For executives and analysts seeking to understand the state of the consumer, economic clues—including data on credit card delinquencies and housing costs—provide helpful indicators.
Credit card delinquencies have been on the rise, according to studies by the Federal Reserve Banks of St. Louis and New York. The rise was more pronounced in the wealthiest 10 percent of ZIP codes than in the least-affluent 10 percent (although still lower in absolute terms).
The trend in housing costs also varies by geography. While median residential rental prices have climbed to near record levels nationally, they’ve recently dropped in Sun Belt cities, according to Business Insider. The declines range from almost 6 percent year over year in Phoenix to as much as 10 percent in Jacksonville, with San Diego and Austin in between.
These economic clues, along with unemployment rates, the consumer price index, the purchasing managers’ index, and other metrics, can presage economic changes. The data feeding the indicators is often geographic, allowing business executives to gauge the state of the consumer region by region, county by county, or even block by block.
With the analytical capabilities of a geographic information system (GIS), CFOs, real estate planners, pricing managers, and supplies buyers can apply location intelligence to make smarter decisions about how and where they’ll grow the business, giving them an edge on competitors.
Making Geographic Sense of Economic Clues
Forward-thinking businesses routinely analyze economic and demographic data to build a competitive advantage.
One dental practice that has expanded to 140 locations across nine states uses GIS to examine each area where it might grow. The economic and demographic factors executives consider include population density, population growth rates, annual incomes, education levels, even purchase patterns for consumer dental products.
Decision-makers also analyze dentist-to-population ratios to determine ideal office locations and examine traffic flow to optimize the placement of billboard ads.
Smart maps that include demographics and economic indicators can justify decisions about where and how to reach customers, including whether they are entrenched in an area, moving in, or moving out.
In contrast to charts and spreadsheets, GIS maps show precisely where customers are likely to be.
Cross-Referencing Customer and Economic Data
Across the corporate world, companies use GIS to uncover advantageous patterns in datasets.
Declining residential rental rates could be a sign that an area’s population is shrinking. To gain greater context, a GIS analyst might integrate this economic indicator with data on company sales in those regions.
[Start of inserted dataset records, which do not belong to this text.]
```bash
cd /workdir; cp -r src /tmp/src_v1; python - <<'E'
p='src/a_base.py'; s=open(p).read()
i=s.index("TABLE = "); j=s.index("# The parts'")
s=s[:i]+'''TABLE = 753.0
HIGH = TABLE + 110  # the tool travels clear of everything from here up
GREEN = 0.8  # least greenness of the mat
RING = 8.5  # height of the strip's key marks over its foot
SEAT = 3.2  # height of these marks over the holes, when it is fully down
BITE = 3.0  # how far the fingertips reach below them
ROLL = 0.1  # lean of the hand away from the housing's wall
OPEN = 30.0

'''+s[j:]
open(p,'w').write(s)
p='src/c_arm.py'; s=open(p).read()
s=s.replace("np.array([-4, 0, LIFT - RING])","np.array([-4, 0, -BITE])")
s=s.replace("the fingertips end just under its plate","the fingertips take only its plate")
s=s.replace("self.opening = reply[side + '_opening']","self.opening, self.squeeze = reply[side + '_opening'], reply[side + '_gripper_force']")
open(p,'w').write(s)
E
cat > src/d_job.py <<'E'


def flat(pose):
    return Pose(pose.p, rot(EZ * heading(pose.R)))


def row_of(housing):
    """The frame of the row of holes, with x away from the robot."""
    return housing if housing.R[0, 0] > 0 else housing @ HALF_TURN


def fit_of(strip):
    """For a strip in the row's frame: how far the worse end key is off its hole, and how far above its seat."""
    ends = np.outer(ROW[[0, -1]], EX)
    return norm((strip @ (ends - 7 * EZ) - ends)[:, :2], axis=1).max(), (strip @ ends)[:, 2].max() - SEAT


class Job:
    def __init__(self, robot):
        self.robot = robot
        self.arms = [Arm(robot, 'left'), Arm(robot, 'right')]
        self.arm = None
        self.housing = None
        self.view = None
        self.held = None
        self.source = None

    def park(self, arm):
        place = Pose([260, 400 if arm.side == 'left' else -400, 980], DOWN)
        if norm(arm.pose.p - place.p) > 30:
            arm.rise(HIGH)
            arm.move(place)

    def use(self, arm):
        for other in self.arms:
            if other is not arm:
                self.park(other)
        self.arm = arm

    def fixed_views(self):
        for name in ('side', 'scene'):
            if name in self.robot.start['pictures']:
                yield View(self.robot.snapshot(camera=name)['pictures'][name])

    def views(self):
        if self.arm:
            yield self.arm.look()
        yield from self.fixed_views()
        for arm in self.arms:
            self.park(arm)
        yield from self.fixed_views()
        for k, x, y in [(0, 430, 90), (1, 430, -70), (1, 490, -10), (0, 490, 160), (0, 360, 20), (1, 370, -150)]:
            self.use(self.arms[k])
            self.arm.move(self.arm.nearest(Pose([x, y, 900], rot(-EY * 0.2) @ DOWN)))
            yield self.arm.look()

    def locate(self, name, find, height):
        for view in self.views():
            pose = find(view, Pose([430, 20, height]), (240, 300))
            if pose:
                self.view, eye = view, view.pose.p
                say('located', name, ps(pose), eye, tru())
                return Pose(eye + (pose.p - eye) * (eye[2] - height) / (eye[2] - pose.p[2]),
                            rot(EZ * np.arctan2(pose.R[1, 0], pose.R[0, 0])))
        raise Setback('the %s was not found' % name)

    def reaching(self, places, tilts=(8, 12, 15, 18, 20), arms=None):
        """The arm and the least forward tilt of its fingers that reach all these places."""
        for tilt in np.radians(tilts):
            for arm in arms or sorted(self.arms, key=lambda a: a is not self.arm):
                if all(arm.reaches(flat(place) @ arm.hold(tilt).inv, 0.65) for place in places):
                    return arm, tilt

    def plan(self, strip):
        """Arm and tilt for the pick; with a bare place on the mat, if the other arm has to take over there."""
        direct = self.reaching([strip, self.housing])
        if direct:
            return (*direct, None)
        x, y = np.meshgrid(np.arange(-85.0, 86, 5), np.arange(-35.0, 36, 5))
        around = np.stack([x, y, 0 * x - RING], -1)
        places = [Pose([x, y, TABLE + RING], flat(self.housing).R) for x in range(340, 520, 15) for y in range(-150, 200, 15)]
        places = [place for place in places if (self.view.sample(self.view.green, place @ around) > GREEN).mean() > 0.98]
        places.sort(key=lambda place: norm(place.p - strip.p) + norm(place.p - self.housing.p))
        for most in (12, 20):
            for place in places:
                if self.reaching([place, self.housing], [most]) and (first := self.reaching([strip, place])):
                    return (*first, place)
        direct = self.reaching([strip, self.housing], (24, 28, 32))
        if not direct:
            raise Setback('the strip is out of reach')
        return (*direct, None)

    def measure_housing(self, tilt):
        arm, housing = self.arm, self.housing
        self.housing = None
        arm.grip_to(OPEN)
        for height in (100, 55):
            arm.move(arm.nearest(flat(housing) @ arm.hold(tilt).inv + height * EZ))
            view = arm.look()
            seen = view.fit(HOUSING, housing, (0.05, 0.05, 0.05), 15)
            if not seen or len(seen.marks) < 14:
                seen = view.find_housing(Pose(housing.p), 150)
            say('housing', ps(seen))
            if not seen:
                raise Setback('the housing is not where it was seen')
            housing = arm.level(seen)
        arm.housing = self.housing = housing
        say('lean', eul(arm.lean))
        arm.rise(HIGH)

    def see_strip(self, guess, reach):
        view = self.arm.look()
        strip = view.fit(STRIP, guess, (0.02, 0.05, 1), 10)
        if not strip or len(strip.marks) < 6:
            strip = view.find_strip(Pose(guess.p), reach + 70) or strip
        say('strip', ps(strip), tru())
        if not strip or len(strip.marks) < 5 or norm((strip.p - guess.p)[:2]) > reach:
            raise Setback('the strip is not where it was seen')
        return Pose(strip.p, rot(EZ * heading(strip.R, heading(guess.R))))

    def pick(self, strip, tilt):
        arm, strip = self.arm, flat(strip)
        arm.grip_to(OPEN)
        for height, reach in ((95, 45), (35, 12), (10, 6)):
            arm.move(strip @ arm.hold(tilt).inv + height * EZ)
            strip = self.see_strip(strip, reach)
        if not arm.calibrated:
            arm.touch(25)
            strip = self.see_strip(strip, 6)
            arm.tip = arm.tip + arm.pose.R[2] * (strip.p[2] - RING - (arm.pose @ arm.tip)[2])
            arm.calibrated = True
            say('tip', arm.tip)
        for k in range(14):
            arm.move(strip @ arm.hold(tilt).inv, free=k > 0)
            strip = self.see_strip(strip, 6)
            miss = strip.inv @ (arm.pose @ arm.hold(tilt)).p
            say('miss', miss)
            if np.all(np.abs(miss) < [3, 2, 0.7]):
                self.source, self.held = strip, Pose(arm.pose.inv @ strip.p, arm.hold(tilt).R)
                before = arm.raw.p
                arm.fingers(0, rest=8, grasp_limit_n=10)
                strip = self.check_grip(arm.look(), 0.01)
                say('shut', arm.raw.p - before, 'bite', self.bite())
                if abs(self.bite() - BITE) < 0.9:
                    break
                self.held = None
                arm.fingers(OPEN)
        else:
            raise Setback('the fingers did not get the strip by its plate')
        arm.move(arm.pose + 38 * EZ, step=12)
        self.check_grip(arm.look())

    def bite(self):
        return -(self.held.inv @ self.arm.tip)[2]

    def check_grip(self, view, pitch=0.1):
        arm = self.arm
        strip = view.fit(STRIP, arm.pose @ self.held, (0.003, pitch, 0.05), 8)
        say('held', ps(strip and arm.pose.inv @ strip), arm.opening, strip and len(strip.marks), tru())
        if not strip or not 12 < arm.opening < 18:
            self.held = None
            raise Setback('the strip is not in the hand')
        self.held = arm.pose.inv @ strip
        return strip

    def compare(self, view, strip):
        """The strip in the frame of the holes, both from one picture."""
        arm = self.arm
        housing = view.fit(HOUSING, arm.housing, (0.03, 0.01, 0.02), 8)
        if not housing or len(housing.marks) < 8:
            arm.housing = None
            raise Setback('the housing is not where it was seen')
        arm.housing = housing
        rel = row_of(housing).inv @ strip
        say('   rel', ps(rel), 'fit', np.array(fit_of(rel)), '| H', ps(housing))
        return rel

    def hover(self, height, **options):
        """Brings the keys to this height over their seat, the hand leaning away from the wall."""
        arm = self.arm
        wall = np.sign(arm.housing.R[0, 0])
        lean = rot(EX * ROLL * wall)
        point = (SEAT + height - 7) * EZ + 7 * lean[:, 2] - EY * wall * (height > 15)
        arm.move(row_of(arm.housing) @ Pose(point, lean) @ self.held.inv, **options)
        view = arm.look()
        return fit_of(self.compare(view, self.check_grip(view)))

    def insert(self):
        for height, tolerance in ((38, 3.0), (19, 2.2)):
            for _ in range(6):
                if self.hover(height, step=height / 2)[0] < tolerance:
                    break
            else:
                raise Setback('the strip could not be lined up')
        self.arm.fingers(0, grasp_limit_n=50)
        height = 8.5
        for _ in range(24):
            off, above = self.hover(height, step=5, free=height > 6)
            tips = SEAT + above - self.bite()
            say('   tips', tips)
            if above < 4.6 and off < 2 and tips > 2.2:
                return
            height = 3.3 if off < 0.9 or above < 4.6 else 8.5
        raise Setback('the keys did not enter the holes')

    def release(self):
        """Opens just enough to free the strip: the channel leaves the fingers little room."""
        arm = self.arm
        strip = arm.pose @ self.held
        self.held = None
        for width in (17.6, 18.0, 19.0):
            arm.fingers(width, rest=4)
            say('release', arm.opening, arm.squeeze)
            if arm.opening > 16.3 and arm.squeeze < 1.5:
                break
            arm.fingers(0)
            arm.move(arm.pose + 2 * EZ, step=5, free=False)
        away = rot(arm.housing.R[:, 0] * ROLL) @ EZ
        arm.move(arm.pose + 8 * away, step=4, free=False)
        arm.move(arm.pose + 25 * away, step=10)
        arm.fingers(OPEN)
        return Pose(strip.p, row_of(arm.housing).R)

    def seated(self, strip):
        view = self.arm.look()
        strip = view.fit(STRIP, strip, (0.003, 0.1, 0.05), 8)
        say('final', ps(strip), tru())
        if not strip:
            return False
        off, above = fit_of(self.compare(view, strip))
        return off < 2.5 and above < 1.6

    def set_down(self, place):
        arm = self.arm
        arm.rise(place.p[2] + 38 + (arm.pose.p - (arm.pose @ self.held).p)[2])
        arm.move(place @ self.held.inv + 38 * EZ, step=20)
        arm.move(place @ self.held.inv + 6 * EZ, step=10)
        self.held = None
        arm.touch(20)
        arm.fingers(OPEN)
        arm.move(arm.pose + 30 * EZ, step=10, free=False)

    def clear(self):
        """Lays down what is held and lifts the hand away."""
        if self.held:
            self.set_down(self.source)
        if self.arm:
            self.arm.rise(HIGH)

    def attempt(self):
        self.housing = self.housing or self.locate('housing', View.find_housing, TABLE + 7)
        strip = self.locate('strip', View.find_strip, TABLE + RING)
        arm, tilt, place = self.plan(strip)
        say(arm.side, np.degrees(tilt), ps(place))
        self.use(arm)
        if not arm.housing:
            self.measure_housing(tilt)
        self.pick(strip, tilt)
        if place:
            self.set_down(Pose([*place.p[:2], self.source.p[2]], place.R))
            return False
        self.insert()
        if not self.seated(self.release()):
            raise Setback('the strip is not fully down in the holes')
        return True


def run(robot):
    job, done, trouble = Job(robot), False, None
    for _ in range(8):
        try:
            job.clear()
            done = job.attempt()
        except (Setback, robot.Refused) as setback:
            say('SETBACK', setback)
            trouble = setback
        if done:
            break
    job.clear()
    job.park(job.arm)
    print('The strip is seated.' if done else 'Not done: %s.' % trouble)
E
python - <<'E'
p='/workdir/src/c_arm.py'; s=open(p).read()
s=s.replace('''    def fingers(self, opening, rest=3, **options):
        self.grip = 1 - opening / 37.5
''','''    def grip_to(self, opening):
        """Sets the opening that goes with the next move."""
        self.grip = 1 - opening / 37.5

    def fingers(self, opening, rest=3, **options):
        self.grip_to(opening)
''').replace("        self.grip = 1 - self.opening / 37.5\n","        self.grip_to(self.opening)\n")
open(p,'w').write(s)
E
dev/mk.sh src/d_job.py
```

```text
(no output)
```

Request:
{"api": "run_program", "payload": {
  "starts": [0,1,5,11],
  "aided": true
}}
Correlations that might be hard to discern in a spreadsheet stand out on a map.
For credit card delinquencies, the national trend may be up, but regional variations can be pronounced. Knowing the severity of the rise in each area can help businesses adjust credit policies, shift marketing to attract price-sensitive consumers, or develop new products.
Organizations that analyze the geographic reality behind today’s economic clues—including public data, consumer demographics, and company performance—have a distinct advantage in localizing their customer outreach and staying ahead of the trends.